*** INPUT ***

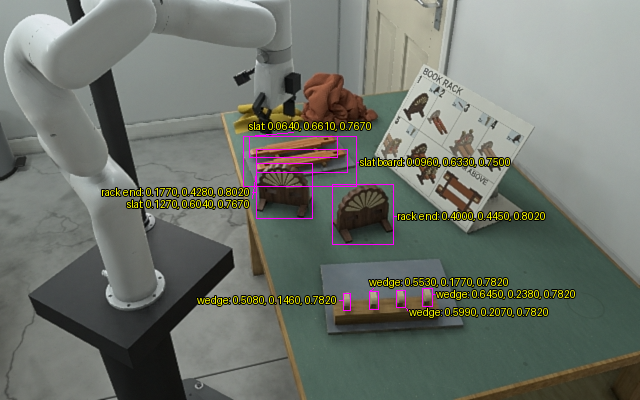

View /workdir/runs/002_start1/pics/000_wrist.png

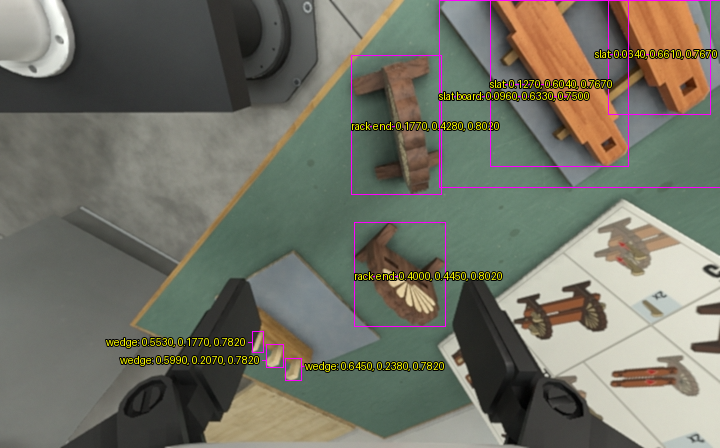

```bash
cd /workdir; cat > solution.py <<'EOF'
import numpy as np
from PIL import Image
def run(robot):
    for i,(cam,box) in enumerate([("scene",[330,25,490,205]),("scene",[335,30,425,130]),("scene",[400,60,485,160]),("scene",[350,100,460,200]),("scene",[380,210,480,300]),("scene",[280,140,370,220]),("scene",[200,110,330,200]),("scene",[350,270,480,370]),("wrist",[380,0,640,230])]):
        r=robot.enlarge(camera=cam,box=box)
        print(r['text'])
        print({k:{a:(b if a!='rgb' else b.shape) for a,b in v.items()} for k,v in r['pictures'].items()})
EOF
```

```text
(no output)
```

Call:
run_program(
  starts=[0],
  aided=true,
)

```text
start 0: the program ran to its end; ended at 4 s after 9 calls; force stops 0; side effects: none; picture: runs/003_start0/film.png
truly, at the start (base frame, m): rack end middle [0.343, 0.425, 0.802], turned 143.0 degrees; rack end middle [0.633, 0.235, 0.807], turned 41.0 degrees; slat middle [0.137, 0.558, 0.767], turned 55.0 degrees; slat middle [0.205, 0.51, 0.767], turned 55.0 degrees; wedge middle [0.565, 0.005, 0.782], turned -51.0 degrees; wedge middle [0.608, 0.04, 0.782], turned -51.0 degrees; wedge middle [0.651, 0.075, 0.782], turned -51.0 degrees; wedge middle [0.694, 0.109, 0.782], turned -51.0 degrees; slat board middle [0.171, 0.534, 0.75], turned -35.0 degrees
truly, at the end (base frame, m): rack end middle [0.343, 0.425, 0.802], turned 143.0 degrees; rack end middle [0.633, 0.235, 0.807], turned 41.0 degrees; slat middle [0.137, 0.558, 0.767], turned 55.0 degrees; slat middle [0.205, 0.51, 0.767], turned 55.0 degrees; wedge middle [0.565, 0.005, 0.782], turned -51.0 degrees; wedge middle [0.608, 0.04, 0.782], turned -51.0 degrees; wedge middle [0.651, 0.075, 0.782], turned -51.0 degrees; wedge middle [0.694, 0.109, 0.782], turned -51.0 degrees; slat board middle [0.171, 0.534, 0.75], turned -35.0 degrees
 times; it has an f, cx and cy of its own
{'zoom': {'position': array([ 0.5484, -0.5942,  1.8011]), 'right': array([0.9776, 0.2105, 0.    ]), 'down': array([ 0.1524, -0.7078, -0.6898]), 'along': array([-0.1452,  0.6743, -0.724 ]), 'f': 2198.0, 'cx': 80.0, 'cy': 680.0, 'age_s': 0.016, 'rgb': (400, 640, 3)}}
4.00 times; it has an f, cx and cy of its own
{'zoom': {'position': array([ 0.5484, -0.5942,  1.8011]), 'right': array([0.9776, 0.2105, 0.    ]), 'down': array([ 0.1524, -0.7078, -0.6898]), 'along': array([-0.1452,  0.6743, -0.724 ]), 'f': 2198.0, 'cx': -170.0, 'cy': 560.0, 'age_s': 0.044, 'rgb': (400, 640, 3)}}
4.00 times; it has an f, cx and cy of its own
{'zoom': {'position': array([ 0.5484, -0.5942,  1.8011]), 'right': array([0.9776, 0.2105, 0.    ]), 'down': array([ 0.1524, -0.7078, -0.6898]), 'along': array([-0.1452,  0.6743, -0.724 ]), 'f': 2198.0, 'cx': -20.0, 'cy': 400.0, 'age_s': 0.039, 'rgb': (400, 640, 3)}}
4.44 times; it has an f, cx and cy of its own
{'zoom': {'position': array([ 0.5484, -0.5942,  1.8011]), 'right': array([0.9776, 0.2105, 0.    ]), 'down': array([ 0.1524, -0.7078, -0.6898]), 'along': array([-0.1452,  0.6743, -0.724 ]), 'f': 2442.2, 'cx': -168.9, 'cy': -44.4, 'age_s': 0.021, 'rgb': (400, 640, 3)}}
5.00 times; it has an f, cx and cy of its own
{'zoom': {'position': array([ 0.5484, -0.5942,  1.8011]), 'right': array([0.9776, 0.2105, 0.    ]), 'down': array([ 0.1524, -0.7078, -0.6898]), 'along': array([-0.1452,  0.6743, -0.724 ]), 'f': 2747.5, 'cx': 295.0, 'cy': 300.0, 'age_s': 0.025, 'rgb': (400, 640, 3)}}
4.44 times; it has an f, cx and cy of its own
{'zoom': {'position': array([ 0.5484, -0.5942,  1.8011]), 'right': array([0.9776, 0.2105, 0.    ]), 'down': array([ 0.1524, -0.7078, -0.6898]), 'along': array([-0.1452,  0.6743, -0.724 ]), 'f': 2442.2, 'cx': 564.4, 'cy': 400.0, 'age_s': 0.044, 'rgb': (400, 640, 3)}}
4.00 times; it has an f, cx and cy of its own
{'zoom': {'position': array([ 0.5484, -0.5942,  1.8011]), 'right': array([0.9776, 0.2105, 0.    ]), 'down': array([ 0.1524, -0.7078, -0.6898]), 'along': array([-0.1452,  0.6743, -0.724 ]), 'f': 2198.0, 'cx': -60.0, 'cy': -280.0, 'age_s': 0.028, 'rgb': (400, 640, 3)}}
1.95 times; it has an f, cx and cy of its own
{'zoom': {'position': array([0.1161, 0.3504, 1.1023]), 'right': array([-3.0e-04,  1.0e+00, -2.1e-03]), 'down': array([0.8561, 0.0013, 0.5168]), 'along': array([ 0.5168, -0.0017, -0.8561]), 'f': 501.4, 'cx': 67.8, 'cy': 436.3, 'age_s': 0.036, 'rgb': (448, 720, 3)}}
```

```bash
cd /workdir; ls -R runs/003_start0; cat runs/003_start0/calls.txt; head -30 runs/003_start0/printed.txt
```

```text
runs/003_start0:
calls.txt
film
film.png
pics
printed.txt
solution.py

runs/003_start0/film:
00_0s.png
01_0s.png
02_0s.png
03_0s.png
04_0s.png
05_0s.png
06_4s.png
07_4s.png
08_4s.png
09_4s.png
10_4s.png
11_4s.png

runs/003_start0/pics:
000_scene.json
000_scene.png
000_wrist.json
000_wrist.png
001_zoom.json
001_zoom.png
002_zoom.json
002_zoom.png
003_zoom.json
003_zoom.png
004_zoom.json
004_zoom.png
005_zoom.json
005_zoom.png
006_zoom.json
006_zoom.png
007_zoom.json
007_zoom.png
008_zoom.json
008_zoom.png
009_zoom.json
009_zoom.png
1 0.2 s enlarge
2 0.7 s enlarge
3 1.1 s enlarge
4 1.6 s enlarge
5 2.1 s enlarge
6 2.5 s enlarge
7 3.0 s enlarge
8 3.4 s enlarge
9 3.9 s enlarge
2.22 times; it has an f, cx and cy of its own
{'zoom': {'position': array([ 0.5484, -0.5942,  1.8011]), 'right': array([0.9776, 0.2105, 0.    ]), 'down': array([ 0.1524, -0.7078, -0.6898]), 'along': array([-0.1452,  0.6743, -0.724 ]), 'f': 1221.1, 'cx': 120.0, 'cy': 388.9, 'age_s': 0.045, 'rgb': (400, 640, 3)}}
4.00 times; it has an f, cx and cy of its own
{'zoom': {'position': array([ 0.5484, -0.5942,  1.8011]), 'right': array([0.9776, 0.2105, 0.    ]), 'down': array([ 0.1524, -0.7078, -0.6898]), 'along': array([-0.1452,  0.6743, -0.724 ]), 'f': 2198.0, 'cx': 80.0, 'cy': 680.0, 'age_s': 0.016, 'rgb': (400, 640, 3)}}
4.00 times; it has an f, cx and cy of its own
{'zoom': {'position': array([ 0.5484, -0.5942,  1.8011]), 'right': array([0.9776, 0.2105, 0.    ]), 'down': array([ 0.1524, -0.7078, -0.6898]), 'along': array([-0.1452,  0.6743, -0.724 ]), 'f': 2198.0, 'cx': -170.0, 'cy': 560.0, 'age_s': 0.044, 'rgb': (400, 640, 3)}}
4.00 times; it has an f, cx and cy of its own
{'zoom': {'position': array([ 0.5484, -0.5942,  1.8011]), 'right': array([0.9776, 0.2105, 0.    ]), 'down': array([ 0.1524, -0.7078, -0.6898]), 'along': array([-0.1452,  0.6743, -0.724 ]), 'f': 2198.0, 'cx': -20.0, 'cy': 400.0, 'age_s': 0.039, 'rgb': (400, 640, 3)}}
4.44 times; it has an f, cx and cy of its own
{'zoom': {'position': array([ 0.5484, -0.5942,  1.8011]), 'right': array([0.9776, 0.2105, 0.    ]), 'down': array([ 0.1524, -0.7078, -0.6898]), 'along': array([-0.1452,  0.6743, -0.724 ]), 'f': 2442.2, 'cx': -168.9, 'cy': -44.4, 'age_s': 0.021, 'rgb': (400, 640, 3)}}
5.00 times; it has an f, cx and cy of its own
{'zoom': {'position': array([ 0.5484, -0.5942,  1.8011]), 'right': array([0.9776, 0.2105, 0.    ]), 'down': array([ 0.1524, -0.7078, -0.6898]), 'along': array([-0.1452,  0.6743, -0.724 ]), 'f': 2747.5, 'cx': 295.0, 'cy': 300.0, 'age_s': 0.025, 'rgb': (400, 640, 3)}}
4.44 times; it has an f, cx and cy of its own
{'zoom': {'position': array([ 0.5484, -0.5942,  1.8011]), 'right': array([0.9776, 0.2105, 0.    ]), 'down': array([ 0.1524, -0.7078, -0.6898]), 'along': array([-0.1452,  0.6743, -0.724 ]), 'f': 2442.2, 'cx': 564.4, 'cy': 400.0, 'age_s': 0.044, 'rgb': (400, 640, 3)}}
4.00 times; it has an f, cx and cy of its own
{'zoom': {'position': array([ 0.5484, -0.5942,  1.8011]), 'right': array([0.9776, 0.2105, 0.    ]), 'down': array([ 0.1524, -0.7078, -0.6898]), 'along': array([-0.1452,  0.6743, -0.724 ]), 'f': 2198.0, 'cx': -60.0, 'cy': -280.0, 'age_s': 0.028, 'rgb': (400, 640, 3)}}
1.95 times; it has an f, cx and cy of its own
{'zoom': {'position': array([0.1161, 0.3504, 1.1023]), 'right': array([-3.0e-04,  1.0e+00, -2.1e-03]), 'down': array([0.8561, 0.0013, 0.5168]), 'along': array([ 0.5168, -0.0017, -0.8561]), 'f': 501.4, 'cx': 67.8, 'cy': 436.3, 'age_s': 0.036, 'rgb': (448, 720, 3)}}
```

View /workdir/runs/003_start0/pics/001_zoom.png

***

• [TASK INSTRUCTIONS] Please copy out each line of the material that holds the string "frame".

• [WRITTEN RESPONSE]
truly, at the start (base frame, m): rack end middle [0.343, 0.425, 0.802], turned 143.0 degrees; rack end middle [0.633, 0.235, 0.807], turned 41.0 degrees; slat middle [0.137, 0.558, 0.767], turned 55.0 degrees; slat middle [0.205, 0.51, 0.767], turned 55.0 degrees; wedge middle [0.565, 0.005, 0.782], turned -51.0 degrees; wedge middle [0.608, 0.04, 0.782], turned -51.0 degrees; wedge middle [0.651, 0.075, 0.782], turned -51.0 degrees; wedge middle [0.694, 0.109, 0.782], turned -51.0 degrees; slat board middle [0.171, 0.534, 0.75], turned -35.0 degrees
truly, at the end (base frame, m): rack end middle [0.343, 0.425, 0.802], turned 143.0 degrees; rack end middle [0.633, 0.235, 0.807], turned 41.0 degrees; slat middle [0.137, 0.558, 0.767], turned 55.0 degrees; slat middle [0.205, 0.51, 0.767], turned 55.0 degrees; wedge middle [0.565, 0.005, 0.782], turned -51.0 degrees; wedge middle [0.608, 0.04, 0.782], turned -51.0 degrees; wedge middle [0.651, 0.075, 0.782], turned -51.0 degrees; wedge middle [0.694, 0.109, 0.782], turned -51.0 degrees; slat board middle [0.171, 0.534, 0.75], turned -35.0 degrees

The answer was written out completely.